10 commentaires
Réponse au "journaliste" Michel Faure, de Rue89

Etranges manières de compter ou de conter…

illustrations : Ralph Steadman

A La Macarena, petit village colombien situé 200 kilomètres de Bogota, deux mille cadavres des dissidents assassinés pendant le conflit armé et les périodes de nettoyage qui ont suivi, viennent d’être découverts. Deux mille êtres humains inhumés dans le plus terrible anonymat par les commandos d’élite et les forces gouvernementales. 2000 personnes ! C’est la plus grande fosse commune de l’histoire récente d’Amérique latine.

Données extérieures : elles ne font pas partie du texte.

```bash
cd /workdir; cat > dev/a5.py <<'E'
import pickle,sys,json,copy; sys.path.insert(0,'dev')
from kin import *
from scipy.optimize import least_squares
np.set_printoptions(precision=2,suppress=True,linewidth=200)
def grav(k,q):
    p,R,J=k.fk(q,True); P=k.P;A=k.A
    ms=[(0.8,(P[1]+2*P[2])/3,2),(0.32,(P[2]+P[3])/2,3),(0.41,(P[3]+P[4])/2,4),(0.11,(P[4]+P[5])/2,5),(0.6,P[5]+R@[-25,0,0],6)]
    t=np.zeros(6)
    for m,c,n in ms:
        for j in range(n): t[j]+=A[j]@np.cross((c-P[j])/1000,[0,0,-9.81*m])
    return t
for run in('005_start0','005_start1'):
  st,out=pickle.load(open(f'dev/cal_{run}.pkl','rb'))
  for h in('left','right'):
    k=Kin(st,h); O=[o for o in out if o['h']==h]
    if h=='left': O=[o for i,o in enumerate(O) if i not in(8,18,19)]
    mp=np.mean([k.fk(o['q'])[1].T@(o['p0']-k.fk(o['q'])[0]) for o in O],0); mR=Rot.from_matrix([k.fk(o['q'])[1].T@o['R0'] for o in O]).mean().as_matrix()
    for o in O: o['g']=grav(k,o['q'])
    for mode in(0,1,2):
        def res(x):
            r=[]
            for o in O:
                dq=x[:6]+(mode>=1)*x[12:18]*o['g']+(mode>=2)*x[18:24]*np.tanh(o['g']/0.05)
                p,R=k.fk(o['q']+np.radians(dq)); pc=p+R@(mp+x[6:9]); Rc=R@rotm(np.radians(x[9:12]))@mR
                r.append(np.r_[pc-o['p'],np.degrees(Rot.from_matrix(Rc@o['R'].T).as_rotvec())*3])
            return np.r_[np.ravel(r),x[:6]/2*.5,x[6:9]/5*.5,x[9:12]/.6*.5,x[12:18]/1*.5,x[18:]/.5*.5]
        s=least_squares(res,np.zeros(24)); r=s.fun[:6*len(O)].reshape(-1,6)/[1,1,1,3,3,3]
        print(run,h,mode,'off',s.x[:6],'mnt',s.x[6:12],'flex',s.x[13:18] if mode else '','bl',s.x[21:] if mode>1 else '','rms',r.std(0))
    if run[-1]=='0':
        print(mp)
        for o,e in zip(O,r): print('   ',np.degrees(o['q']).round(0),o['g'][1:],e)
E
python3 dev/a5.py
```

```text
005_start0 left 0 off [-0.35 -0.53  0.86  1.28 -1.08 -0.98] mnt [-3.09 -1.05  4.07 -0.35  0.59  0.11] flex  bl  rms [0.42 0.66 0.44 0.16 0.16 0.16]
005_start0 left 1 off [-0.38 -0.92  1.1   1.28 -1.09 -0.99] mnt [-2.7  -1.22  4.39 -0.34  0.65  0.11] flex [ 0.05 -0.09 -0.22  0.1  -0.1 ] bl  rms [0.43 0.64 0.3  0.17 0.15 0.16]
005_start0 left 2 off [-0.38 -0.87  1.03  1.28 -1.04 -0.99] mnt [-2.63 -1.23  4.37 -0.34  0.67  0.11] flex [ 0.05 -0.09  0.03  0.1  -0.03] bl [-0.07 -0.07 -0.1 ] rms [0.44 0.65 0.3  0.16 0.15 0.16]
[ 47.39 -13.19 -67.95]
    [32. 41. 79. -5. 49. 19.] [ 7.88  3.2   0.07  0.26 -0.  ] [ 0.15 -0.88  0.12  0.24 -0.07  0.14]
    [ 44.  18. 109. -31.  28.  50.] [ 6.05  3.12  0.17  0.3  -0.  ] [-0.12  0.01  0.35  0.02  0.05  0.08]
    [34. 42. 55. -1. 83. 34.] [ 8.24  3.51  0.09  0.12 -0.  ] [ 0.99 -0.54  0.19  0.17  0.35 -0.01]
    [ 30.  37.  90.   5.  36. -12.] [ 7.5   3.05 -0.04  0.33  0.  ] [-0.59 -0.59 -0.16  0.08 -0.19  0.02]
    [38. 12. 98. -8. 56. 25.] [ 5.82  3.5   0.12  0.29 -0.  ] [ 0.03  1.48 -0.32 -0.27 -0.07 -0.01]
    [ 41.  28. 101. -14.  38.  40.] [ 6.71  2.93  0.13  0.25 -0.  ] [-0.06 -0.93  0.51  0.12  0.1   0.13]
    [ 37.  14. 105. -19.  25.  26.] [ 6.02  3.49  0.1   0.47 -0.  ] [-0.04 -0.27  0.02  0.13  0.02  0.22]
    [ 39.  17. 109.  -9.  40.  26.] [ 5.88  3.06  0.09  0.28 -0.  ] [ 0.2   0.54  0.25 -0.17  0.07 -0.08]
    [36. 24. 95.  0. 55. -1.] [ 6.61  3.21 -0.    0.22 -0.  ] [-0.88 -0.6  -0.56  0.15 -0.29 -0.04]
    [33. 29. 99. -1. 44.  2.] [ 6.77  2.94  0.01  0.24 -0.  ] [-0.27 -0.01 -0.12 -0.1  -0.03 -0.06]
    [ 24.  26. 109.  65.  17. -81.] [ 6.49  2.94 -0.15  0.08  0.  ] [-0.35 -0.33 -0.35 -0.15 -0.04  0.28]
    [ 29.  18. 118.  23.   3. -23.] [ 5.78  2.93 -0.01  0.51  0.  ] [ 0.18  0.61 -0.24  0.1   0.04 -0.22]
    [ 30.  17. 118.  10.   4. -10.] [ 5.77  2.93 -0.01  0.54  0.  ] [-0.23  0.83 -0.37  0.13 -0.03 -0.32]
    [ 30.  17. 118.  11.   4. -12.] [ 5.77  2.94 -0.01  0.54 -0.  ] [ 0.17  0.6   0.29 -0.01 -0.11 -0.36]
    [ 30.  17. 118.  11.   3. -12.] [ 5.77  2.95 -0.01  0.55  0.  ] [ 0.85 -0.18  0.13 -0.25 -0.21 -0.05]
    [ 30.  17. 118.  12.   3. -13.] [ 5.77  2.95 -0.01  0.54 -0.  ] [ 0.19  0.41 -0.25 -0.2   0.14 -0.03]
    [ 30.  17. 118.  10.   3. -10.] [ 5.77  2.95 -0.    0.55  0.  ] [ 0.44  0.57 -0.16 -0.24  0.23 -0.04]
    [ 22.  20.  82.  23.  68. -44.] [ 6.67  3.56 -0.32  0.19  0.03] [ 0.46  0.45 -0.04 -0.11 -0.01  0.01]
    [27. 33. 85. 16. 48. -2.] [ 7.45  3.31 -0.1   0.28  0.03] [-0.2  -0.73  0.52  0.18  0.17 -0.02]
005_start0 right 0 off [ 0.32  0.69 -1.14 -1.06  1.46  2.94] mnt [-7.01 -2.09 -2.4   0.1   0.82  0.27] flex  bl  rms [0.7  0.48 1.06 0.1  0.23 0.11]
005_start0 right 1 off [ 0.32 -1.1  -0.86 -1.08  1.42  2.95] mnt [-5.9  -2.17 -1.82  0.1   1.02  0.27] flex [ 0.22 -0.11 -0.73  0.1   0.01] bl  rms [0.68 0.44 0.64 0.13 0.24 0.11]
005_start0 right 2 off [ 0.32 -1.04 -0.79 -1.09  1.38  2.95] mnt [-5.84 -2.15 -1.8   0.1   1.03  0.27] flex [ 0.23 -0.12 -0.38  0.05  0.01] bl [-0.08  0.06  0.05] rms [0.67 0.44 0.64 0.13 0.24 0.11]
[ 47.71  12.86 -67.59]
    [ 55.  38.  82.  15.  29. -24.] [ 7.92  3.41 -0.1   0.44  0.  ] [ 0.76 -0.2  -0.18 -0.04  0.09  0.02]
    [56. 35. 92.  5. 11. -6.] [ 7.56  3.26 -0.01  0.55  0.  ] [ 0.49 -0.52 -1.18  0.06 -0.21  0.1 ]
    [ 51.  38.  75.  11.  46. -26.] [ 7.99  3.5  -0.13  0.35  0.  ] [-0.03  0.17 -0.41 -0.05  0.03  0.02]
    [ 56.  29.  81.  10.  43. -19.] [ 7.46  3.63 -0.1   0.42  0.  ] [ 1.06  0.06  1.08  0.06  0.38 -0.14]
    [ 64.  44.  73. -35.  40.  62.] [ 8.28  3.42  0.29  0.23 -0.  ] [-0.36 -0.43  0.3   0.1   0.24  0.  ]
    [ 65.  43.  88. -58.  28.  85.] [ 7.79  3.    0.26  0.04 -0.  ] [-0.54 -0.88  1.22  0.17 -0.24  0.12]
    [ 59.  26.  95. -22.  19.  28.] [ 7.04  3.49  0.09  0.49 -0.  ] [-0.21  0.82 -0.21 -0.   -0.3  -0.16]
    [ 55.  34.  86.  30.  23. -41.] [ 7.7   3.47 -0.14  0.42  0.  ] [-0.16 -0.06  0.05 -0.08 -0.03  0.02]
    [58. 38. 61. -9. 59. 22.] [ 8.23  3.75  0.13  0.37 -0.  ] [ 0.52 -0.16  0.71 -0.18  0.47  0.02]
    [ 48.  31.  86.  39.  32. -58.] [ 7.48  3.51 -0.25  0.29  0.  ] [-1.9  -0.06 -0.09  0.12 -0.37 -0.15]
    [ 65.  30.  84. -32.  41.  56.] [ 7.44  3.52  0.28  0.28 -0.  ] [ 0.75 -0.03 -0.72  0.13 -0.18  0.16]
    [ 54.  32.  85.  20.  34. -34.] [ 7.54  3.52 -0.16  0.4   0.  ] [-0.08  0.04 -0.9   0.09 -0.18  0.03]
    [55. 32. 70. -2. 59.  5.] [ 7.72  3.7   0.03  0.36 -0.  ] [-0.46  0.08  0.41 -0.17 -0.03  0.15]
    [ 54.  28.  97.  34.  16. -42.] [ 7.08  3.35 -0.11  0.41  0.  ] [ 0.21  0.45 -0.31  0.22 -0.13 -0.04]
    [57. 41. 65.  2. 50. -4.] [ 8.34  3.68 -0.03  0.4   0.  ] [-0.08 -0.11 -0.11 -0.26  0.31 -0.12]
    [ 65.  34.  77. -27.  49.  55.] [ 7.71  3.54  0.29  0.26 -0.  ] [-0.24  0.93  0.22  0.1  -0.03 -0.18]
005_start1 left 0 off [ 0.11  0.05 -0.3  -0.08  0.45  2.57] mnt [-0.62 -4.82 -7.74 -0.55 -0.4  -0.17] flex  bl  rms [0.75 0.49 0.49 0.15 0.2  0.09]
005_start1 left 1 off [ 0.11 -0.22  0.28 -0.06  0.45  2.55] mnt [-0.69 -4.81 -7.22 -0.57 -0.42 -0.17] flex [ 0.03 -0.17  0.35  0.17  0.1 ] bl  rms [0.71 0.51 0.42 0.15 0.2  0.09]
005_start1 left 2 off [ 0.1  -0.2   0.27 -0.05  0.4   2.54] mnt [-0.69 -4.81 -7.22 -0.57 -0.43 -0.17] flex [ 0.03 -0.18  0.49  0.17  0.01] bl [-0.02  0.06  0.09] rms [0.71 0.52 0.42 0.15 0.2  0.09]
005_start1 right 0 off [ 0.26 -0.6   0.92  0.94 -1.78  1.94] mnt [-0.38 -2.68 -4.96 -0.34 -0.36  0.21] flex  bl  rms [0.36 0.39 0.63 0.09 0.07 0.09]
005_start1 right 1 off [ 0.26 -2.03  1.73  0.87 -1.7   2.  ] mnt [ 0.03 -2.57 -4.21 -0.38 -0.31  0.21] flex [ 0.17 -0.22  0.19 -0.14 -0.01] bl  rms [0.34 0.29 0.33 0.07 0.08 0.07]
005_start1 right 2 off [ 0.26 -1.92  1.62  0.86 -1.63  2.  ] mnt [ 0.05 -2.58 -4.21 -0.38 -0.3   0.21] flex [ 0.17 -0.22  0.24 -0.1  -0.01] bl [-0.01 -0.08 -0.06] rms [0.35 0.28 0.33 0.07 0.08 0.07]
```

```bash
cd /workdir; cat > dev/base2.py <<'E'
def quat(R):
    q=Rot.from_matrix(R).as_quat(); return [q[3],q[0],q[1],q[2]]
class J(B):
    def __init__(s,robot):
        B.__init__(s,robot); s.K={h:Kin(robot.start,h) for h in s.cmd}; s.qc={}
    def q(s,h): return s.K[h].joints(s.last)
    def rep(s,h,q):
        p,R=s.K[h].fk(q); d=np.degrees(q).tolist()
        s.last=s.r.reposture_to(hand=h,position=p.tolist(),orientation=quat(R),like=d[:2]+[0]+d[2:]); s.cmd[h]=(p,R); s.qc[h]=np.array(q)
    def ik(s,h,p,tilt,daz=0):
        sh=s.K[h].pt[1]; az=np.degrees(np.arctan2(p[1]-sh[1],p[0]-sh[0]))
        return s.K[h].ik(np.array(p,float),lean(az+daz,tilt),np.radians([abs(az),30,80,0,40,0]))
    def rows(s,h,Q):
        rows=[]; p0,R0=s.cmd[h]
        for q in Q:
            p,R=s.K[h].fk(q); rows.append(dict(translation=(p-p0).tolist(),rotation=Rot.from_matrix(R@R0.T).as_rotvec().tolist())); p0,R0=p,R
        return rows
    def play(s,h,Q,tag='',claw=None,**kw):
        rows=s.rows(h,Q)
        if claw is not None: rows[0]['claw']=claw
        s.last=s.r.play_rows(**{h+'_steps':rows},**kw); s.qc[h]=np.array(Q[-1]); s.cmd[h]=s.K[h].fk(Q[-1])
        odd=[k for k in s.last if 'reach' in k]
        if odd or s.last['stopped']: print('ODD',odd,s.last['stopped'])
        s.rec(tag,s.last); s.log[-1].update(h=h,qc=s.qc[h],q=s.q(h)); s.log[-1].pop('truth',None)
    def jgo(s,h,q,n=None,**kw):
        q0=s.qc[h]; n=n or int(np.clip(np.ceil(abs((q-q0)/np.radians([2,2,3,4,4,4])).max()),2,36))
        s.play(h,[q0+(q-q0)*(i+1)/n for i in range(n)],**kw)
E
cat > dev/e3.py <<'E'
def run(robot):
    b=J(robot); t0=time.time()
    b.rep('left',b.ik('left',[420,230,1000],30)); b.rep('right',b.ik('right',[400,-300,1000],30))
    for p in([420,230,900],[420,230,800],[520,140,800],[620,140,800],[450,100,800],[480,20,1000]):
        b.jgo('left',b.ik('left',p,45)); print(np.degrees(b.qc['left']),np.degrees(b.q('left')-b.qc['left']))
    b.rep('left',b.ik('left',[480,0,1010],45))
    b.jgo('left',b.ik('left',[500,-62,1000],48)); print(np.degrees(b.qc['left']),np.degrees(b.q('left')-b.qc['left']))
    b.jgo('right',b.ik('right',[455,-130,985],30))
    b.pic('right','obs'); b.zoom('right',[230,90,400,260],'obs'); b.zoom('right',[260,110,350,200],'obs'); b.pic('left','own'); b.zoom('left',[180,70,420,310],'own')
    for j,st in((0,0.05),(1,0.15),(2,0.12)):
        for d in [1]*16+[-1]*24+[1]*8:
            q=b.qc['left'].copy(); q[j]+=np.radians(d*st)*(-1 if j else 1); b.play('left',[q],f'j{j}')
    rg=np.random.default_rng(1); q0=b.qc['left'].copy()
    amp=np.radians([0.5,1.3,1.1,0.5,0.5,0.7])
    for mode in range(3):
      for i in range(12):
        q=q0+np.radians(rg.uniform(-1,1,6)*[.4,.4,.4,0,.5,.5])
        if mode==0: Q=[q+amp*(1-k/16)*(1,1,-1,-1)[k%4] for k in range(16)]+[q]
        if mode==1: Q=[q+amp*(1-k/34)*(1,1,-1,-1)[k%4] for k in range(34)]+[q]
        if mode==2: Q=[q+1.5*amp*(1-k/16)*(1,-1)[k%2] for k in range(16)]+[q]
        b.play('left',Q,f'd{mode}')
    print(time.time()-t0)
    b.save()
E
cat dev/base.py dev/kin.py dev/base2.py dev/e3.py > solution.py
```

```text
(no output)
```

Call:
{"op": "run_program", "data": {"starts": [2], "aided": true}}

Hélas, il y n’a pas un seul cri d’indignation parmi les grandes voix de la presse. Peut-être l’horreur a-t-elle laissé en état de choc les reporters d’Amnesty International ou les dits journalistes de Reporters Sans Frontières ? Combien se sont déplacés pour faire connaître un tel crime collectif, comparable à ceux de l’Holocauste nazi ou au génocide rwandais ? Où est l’indignation de la communauté internationale, de l’Union Européenne, des hommes politiques, des porte-paroles, des journalistes ou citoyens informés ? Qui a demandé des explications à la Colombie, au pouvoir colombien ? Quelle ONG est partie pour soutenir les familles concernées par le deuil ? Mais surtout, surtout : pourquoi ceci est passé sous le plus horrifiant des silences ?

Est-ce la « fatalité » colombienne, cet espèce de syndrome de la violence incurable et du conflit éternel ? Est-ce que dans ces conditions d’institutionnalisation, des assassinats des dirigeants et de l’opposition, derrière une fine couche de lutte contre le narcotrafic, suffit à convaincre ?

En tout cas, il faudra des kilos de « poudre » aux yeux pour faire de la fumée devant un crime d’une telle envergure. Ou, trouver, entre les nouvelles du sud, quelque chose à se mettre sous la dent. Et voilà  : la mort du prisonnier d’opinion cubain Orlando Zapata !
Ca, ça peut faire couler de l’encre. C’est une valeur sûre car depuis 1972 aucun des dits prisonniers politiques cubains n’est mort, aucun n’a disparu, aucun n’a été torturé, aucune fosse commune n’a été découverte à Cuba. Cuba est toujours un bon sujet.

Si regrettable que soit la mort de Monsieur Zapata, que ce soit par des soins tardifs pour stopper une pneumonie, mais surtout des suites d’une grève de la faim, une grève largement encouragée par une dissidence cubaine en manque de martyrs, plus regrettable encore est l’instrumentalisation de sa mort par les médias.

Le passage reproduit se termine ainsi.